Seven out of ten customers today expect companies to treat them as individuals, not merely accounts. Business clients are even more demanding, with eight out of ten expecting personalized solutions. If the company doesn’t deliver, these clients feel no compunction about moving to a competitor.
Improving your relationship with your clients is now one of the most critical tasks on any company agenda. To get you started, we enlisted the assistance of Veronika Filipkova, the Chief Customer Officer at SupportYourApp. We asked Veronika how SupportYourApp had grown into one of the leading BPO service providers in Europe in just ten years.
In the article below, we’ll go over the tips that she shared with us.
Tip #1. Hone Your Team’s Service Skills
Start with building the best possible support team. Companies should identify the skills most important to their industry and target market and look for these in potential representatives. Hiring consultants that have an aptitude for working with clients is essential.
Some of the skills your team will require include:
- Excellent communication skills
- A good work ethic
- A willingness to learn
- The ability to stomach unfair criticism
Does your current team measure up? Find out by interviewing clients after interactions. CRM programs make it simple to gather feedback from your clients and ensure that your team is hitting all the right notes.
If you’re finding it challenging to find the correct people for the job, consider outsourcing to a third-party service provider. These companies focus on hiring service consultants with the proper aptitude and training them to deliver outstanding service.
Tip #2. Review Each Touchpoint
When and how does your client interact with your brand? What information is out there on the net? Firms must ensure that they plan each interaction carefully. Review everything from your content marketing strategy to the final checkout point.
Tip #3. Provide a Comprehensive Knowledge Base and Self-Help Options
Allow your clients to research the answers to their questions by providing a comprehensive knowledge base. Not all customers will want to find the information themselves, but this resource will prove invaluable to those that do.
Answer any questions that you feel that clients may have and make the resource easy to search.
Tip #4. Building the Relationship With Clients
The following pointers will help you to improve your relationship with your clients.

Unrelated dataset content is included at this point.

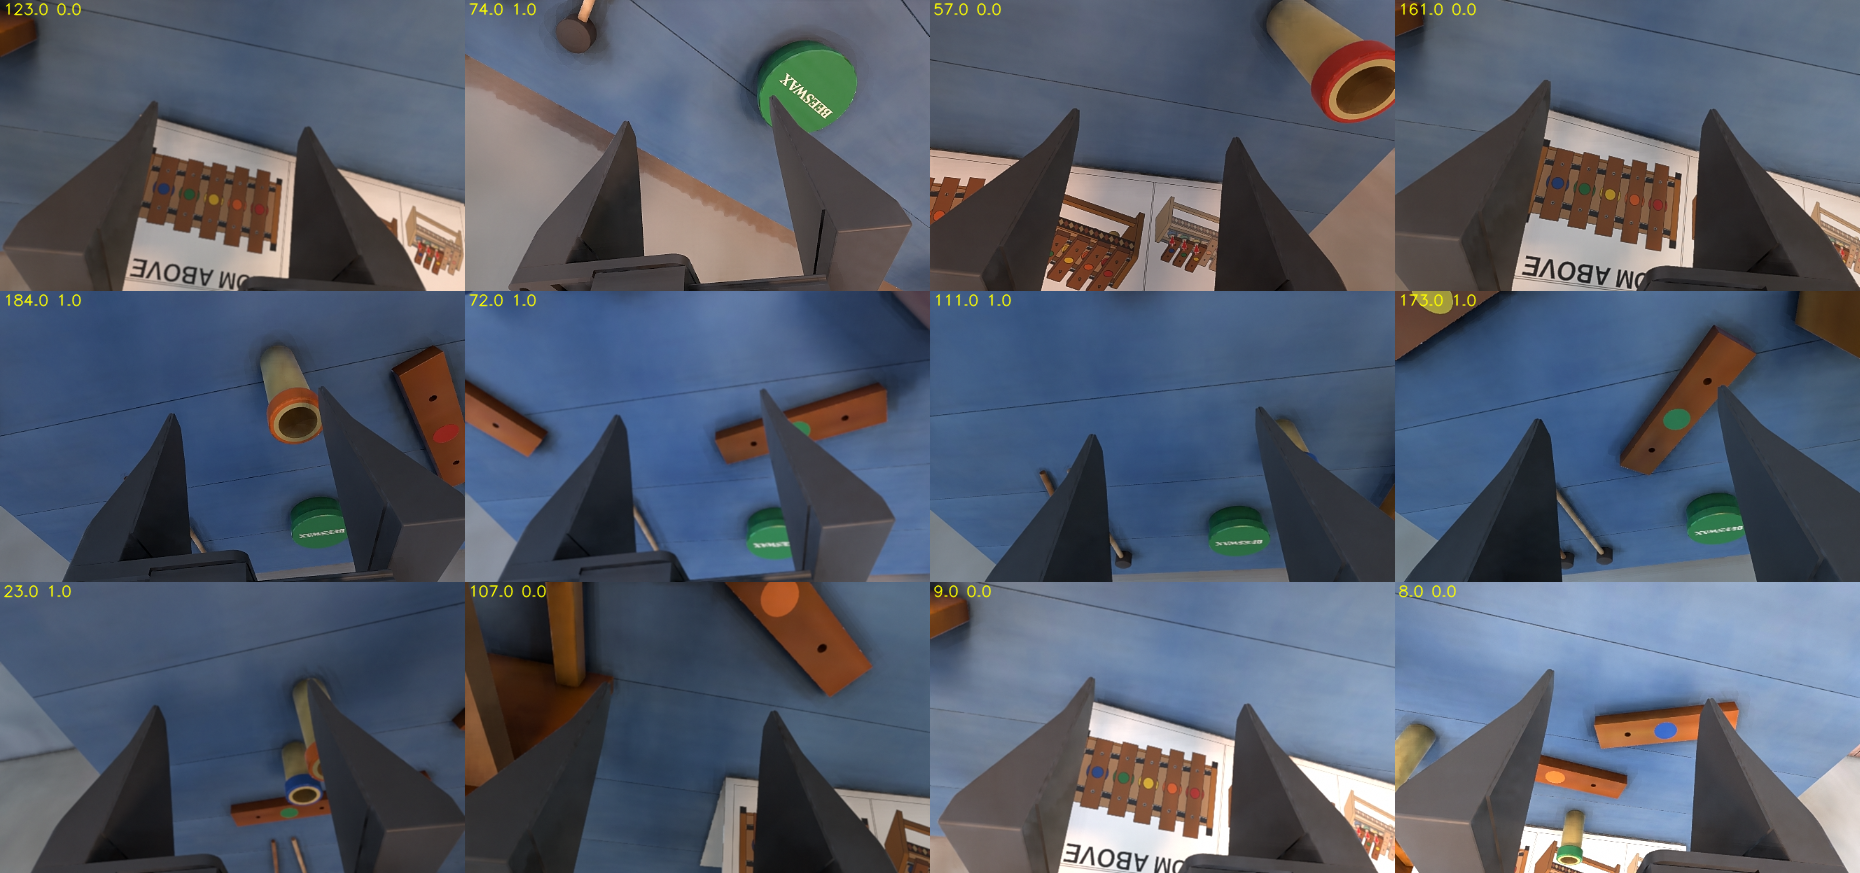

- Identify common interests: Being able to speak to the client about a shared interest deepens the relationship. It humanizes the consultant and enables the customer to connect with them on a more personal level.
- Practice active listening: Representatives should listen to the customers carefully and rephrase what the client says. This technique ensures that both sides are on the same page.
- Take accountability: People and companies make mistakes. Clients can understand this as long as you’re willing to take ownership of the issue. Admit that a mistake was made, and you can then focus on the solution.
- Follow-through is essential: Check with the client that the situation is resolved. Confirm that they’re not experiencing the same issue again and allow them to provide feedback.
Tip #5. Rev-Up Your Customer Service Strategy
By now, you have a dynamite service team. It’s now time to take things up a notch and incorporate a proactive approach to customer service.
To do so, you should consider potential sticking points that clients might have and find ways to address them immediately. Contacting the client before they encounter a problem is the best way to improve satisfaction.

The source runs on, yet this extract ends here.